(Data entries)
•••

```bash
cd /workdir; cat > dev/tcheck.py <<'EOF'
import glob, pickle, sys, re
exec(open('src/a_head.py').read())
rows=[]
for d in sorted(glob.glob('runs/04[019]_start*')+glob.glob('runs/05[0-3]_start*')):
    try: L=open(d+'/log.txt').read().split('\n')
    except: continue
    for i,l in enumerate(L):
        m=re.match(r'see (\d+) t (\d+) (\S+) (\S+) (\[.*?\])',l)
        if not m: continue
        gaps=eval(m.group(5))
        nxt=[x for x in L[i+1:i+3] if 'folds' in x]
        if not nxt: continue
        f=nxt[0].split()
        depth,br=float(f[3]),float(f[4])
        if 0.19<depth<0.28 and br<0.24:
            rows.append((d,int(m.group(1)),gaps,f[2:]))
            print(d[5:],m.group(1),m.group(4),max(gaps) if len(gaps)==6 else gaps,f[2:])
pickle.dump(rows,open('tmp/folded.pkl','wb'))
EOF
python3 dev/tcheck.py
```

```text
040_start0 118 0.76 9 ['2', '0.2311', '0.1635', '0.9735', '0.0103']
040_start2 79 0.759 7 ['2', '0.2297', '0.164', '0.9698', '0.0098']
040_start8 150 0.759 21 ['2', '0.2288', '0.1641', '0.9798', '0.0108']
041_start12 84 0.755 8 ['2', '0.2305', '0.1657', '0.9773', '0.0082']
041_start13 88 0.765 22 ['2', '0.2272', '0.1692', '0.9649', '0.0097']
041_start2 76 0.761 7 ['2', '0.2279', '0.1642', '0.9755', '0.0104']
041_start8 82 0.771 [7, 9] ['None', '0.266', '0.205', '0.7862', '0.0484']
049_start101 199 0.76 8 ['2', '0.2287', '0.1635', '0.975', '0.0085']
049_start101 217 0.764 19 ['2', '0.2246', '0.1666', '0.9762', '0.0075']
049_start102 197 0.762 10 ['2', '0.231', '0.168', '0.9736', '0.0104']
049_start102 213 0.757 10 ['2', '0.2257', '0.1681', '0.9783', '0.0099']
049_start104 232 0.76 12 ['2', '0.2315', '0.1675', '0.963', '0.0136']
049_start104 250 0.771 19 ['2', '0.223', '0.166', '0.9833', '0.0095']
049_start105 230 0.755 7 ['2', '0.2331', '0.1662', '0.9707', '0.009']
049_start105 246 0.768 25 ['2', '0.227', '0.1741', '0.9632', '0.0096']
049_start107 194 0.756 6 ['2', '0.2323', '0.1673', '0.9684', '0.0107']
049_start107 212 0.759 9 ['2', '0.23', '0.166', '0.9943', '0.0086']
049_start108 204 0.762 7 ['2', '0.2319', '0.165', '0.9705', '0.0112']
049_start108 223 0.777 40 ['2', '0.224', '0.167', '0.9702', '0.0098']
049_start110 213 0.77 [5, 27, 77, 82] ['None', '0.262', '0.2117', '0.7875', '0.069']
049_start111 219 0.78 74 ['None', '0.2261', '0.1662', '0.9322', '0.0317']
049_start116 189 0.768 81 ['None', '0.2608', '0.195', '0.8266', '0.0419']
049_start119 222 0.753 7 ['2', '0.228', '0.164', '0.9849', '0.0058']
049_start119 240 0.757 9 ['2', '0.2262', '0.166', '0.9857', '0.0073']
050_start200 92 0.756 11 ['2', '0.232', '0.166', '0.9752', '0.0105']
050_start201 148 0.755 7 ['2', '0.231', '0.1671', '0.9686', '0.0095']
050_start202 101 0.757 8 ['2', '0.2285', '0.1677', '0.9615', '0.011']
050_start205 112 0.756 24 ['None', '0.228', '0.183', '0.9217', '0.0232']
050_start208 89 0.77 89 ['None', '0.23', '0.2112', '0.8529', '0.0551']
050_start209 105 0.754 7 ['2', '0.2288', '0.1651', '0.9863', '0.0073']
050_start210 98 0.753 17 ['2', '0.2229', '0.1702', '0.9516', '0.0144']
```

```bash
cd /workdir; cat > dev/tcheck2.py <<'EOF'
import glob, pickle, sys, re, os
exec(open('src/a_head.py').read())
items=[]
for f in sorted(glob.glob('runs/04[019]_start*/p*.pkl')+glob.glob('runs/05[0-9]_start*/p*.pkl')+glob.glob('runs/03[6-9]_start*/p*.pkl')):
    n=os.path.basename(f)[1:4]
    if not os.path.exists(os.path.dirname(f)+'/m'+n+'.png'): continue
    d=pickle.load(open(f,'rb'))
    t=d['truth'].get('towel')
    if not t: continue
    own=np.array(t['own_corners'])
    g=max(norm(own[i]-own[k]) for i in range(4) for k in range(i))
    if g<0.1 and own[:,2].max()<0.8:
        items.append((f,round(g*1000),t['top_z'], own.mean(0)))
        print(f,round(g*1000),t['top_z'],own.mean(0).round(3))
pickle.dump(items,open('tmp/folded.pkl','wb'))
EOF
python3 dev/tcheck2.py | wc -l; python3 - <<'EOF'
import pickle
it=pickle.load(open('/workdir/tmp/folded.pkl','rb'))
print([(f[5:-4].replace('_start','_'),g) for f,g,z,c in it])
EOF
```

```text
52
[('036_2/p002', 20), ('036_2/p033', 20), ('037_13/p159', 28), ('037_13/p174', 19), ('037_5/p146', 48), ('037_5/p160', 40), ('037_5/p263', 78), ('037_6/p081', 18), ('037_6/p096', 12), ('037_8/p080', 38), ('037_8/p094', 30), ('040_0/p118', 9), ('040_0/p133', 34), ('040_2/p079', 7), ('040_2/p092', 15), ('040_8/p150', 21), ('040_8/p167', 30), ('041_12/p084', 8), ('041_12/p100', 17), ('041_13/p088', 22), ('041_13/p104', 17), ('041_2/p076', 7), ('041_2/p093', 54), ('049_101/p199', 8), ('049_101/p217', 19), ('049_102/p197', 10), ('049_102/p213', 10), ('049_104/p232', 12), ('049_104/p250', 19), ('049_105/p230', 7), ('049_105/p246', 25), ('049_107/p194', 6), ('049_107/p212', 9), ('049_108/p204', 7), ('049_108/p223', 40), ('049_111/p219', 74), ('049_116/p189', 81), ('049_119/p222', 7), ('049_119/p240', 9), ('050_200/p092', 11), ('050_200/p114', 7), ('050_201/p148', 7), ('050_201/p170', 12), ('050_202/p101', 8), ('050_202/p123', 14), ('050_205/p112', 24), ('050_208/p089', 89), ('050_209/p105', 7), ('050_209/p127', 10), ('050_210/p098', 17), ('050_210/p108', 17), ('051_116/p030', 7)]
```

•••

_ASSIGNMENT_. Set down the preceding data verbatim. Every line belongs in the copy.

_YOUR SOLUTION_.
```bash
cd /workdir; cat > dev/tcheck.py <<'EOF'
import glob, pickle, sys, re
exec(open('src/a_head.py').read())
rows=[]
for d in sorted(glob.glob('runs/04[019]_start*')+glob.glob('runs/05[0-3]_start*')):
    try: L=open(d+'/log.txt').read().split('\n')
    except: continue
    for i,l in enumerate(L):
        m=re.match(r'see (\d+) t (\d+) (\S+) (\S+) (\[.*?\])',l)
        if not m: continue
        gaps=eval(m.group(5))
        nxt=[x for x in L[i+1:i+3] if 'folds' in x]
        if not nxt: continue
        f=nxt[0].split()
        depth,br=float(f[3]),float(f[4])
        if 0.19<depth<0.28 and br<0.24:
            rows.append((d,int(m.group(1)),gaps,f[2:]))
            print(d[5:],m.group(1),m.group(4),max(gaps) if len(gaps)==6 else gaps,f[2:])
pickle.dump(rows,open('tmp/folded.pkl','wb'))
EOF
python3 dev/tcheck.py
```

```text
040_start0 118 0.76 9 ['2', '0.2311', '0.1635', '0.9735', '0.0103']
040_start2 79 0.759 7 ['2', '0.2297', '0.164', '0.9698', '0.0098']
040_start8 150 0.759 21 ['2', '0.2288', '0.1641', '0.9798', '0.0108']
041_start12 84 0.755 8 ['2', '0.2305', '0.1657', '0.9773', '0.0082']
041_start13 88 0.765 22 ['2', '0.2272', '0.1692', '0.9649', '0.0097']
041_start2 76 0.761 7 ['2', '0.2279', '0.1642', '0.9755', '0.0104']
041_start8 82 0.771 [7, 9] ['None', '0.266', '0.205', '0.7862', '0.0484']
049_start101 199 0.76 8 ['2', '0.2287', '0.1635', '0.975', '0.0085']
049_start101 217 0.764 19 ['2', '0.2246', '0.1666', '0.9762', '0.0075']
049_start102 197 0.762 10 ['2', '0.231', '0.168', '0.9736', '0.0104']
049_start102 213 0.757 10 ['2', '0.2257', '0.1681', '0.9783', '0.0099']
049_start104 232 0.76 12 ['2', '0.2315', '0.1675', '0.963', '0.0136']
049_start104 250 0.771 19 ['2', '0.223', '0.166', '0.9833', '0.0095']
049_start105 230 0.755 7 ['2', '0.2331', '0.1662', '0.9707', '0.009']
049_start105 246 0.768 25 ['2', '0.227', '0.1741', '0.9632', '0.0096']
049_start107 194 0.756 6 ['2', '0.2323', '0.1673', '0.9684', '0.0107']
049_start107 212 0.759 9 ['2', '0.23', '0.166', '0.9943', '0.0086']
049_start108 204 0.762 7 ['2', '0.2319', '0.165', '0.9705', '0.0112']
049_start108 223 0.777 40 ['2', '0.224', '0.167', '0.9702', '0.0098']
049_start110 213 0.77 [5, 27, 77, 82] ['None', '0.262', '0.2117', '0.7875', '0.069']
049_start111 219 0.78 74 ['None', '0.2261', '0.1662', '0.9322', '0.0317']
049_start116 189 0.768 81 ['None', '0.2608', '0.195', '0.8266', '0.0419']
049_start119 222 0.753 7 ['2', '0.228', '0.164', '0.9849', '0.0058']
049_start119 240 0.757 9 ['2', '0.2262', '0.166', '0.9857', '0.0073']
050_start200 92 0.756 11 ['2', '0.232', '0.166', '0.9752', '0.0105']
050_start201 148 0.755 7 ['2', '0.231', '0.1671', '0.9686', '0.0095']
050_start202 101 0.757 8 ['2', '0.2285', '0.1677', '0.9615', '0.011']
050_start205 112 0.756 24 ['None', '0.228', '0.183', '0.9217', '0.0232']
050_start208 89 0.77 89 ['None', '0.23', '0.2112', '0.8529', '0.0551']
050_start209 105 0.754 7 ['2', '0.2288', '0.1651', '0.9863', '0.0073']
050_start210 98 0.753 17 ['2', '0.2229', '0.1702', '0.9516', '0.0144']
```

```bash
cd /workdir; cat > dev/tcheck2.py <<'EOF'
import glob, pickle, sys, re, os
exec(open('src/a_head.py').read())
items=[]
for f in sorted(glob.glob('runs/04[019]_start*/p*.pkl')+glob.glob('runs/05[0-9]_start*/p*.pkl')+glob.glob('runs/03[6-9]_start*/p*.pkl')):
    n=os.path.basename(f)[1:4]
    if not os.path.exists(os.path.dirname(f)+'/m'+n+'.png'): continue
    d=pickle.load(open(f,'rb'))
    t=d['truth'].get('towel')
    if not t: continue
    own=np.array(t['own_corners'])
    g=max(norm(own[i]-own[k]) for i in range(4) for k in range(i))
    if g<0.1 and own[:,2].max()<0.8:
        items.append((f,round(g*1000),t['top_z'], own.mean(0)))
        print(f,round(g*1000),t['top_z'],own.mean(0).round(3))
pickle.dump(items,open('tmp/folded.pkl','wb'))
EOF
python3 dev/tcheck2.py | wc -l; python3 - <<'EOF'
import pickle
it=pickle.load(open('/workdir/tmp/folded.pkl','rb'))
print([(f[5:-4].replace('_start','_'),g) for f,g,z,c in it])
EOF
```

```text
52
[('036_2/p002', 20), ('036_2/p033', 20), ('037_13/p159', 28), ('037_13/p174', 19), ('037_5/p146', 48), ('037_5/p160', 40), ('037_5/p263', 78), ('037_6/p081', 18), ('037_6/p096', 12), ('037_8/p080', 38), ('037_8/p094', 30), ('040_0/p118', 9), ('040_0/p133', 34), ('040_2/p079', 7), ('040_2/p092', 15), ('040_8/p150', 21), ('040_8/p167', 30), ('041_12/p084', 8), ('041_12/p100', 17), ('041_13/p088', 22), ('041_13/p104', 17), ('041_2/p076', 7), ('041_2/p093', 54), ('049_101/p199', 8), ('049_101/p217', 19), ('049_102/p197', 10), ('049_102/p213', 10), ('049_104/p232', 12), ('049_104/p250', 19), ('049_105/p230', 7), ('049_105/p246', 25), ('049_107/p194', 6), ('049_107/p212', 9), ('049_108/p204', 7), ('049_108/p223', 40), ('049_111/p219', 74), ('049_116/p189', 81), ('049_119/p222', 7), ('049_119/p240', 9), ('050_200/p092', 11), ('050_200/p114', 7), ('050_201/p148', 7), ('050_201/p170', 12), ('050_202/p101', 8), ('050_202/p123', 14), ('050_205/p112', 24), ('050_208/p089', 89), ('050_209/p105', 7), ('050_209/p127', 10), ('050_210/p098', 17), ('050_210/p108', 17), ('051_116/p030', 7)]
```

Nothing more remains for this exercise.